For the filling and finishing

  • 1 1/4 cups (300 g) smooth red bean paste (koshian) or chunky (tsubuan), chilled
  • 1 egg, beaten with 1 tablespoon water
  • 1 tablespoon toasted black or white sesame seeds (optional)

Directions

  1. Whisk the tangzhong flour and milk in a small saucepan over medium heat until it thickens into a smooth paste, about 2 minutes. Remove from heat, cover, and let cool to room temperature.
  2. In the bowl of a stand mixer, combine the warm milk and yeast; let stand 5 minutes until foamy. Add the bread flour, sugar, salt, egg, and cooled tangzhong. Knead with the dough hook on medium speed for 6 minutes until shaggy, then add the softened butter and continue kneading 6 to 8 minutes more until the dough is smooth, elastic, and clears the sides of the bowl.
  3. Shape the dough into a ball, place in a lightly greased bowl, cover with plastic wrap, and let rise in a warm spot for 60 to 75 minutes, or until roughly doubled in size.
  4. Punch down the dough and divide it into 6 equal pieces (about 75 g each). Roll each piece into a smooth ball, cover loosely, and rest 10 minutes.
  5. Flatten each ball into a 4 inch disc, place a heaping tablespoon (about 50 g) of cold anko in the center, then gather the edges up and pinch tightly to seal. Roll gently between your palms to form a smooth round bun, or flatten slightly into an oval log shape. Place seam-side down on a parchment-lined baking sheet, spacing them 2 inches apart.
  6. Cover loosely with a damp towel and let rise 35 to 45 minutes until puffy and pillowy.

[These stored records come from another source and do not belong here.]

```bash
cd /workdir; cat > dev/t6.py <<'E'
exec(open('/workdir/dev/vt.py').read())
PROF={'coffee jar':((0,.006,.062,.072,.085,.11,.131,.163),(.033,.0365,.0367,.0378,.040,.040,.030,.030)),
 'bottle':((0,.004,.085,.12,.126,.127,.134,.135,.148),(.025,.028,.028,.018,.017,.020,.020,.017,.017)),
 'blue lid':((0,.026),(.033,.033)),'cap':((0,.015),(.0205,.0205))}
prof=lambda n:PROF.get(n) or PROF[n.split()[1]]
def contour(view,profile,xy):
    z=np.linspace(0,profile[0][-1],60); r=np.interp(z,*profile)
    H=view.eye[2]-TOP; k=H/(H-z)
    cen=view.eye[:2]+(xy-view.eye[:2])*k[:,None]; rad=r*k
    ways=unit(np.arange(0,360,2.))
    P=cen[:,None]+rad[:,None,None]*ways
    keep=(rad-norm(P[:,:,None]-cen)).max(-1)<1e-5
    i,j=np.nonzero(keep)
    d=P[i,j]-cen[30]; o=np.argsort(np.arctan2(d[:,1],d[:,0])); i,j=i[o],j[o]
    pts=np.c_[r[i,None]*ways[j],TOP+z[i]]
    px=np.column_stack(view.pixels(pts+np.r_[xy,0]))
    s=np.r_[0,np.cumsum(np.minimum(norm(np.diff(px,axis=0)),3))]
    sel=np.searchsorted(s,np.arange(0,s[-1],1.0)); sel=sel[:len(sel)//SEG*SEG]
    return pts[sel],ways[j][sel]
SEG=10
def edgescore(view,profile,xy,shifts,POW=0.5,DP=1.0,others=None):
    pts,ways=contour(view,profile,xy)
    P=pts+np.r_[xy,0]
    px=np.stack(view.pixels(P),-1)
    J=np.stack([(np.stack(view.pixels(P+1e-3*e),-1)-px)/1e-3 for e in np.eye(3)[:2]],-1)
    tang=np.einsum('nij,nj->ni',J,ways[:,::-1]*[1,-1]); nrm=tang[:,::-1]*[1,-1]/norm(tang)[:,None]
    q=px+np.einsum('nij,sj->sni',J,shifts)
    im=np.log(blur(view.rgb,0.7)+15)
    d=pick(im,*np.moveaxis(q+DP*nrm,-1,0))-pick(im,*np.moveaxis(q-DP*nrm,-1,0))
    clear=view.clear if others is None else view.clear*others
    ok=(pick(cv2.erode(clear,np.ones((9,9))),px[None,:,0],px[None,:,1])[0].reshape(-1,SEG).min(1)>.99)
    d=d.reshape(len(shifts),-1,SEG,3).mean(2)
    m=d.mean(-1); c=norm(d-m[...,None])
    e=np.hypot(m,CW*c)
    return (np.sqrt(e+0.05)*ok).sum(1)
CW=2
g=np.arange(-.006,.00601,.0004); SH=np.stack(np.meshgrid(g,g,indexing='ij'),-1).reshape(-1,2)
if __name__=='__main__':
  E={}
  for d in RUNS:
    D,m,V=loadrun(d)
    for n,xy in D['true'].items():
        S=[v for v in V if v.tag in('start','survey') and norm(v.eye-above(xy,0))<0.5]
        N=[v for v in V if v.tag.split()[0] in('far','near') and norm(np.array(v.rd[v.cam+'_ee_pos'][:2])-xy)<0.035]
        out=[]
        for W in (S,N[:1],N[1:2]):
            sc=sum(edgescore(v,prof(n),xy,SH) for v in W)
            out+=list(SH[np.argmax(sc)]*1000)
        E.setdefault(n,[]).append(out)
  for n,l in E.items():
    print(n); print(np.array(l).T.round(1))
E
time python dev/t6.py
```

Preheat the oven to 350 F (175 C) during the last 10 minutes of proofing.
  7. Brush the tops gently with the egg wash and sprinkle with sesame seeds if using. Bake on the middle rack for 18 to 20 minutes, rotating the pan halfway through, until the tops are glossy and deeply golden and the bottoms sound hollow when tapped.
  8. Transfer to a wire rack and cool at least 10 minutes before serving so the molten sweet filling sets slightly. Best enjoyed the same day, warm or at room temperature.

Cook’s Notes

  • Keep the anko chilled until shaping; cold paste is much easier to wrap without tearing the dough or leaking during baking.
  • Do not overfill each roll or pinch the seam thinly, as the anko expands slightly while baking and can split the dough open.
  • Use tangzhong (the cooked flour paste) for an extra-soft, cloud-like crumb that stays tender for days; it is the secret behind authentic Japanese bakery shokupan.
  • For an authentic bakery look, score a simple pattern on top of each roll with oiled kitchen shears before the second rise, mimicking the classic anko pan sold in Japanese bakeries.
  • Store leftover rolls in an airtight container at room temperature for up to 2 days, or freeze (un-egg-washed after baking) for up to 1 month and reheat in a 300 F oven for 5 minutes.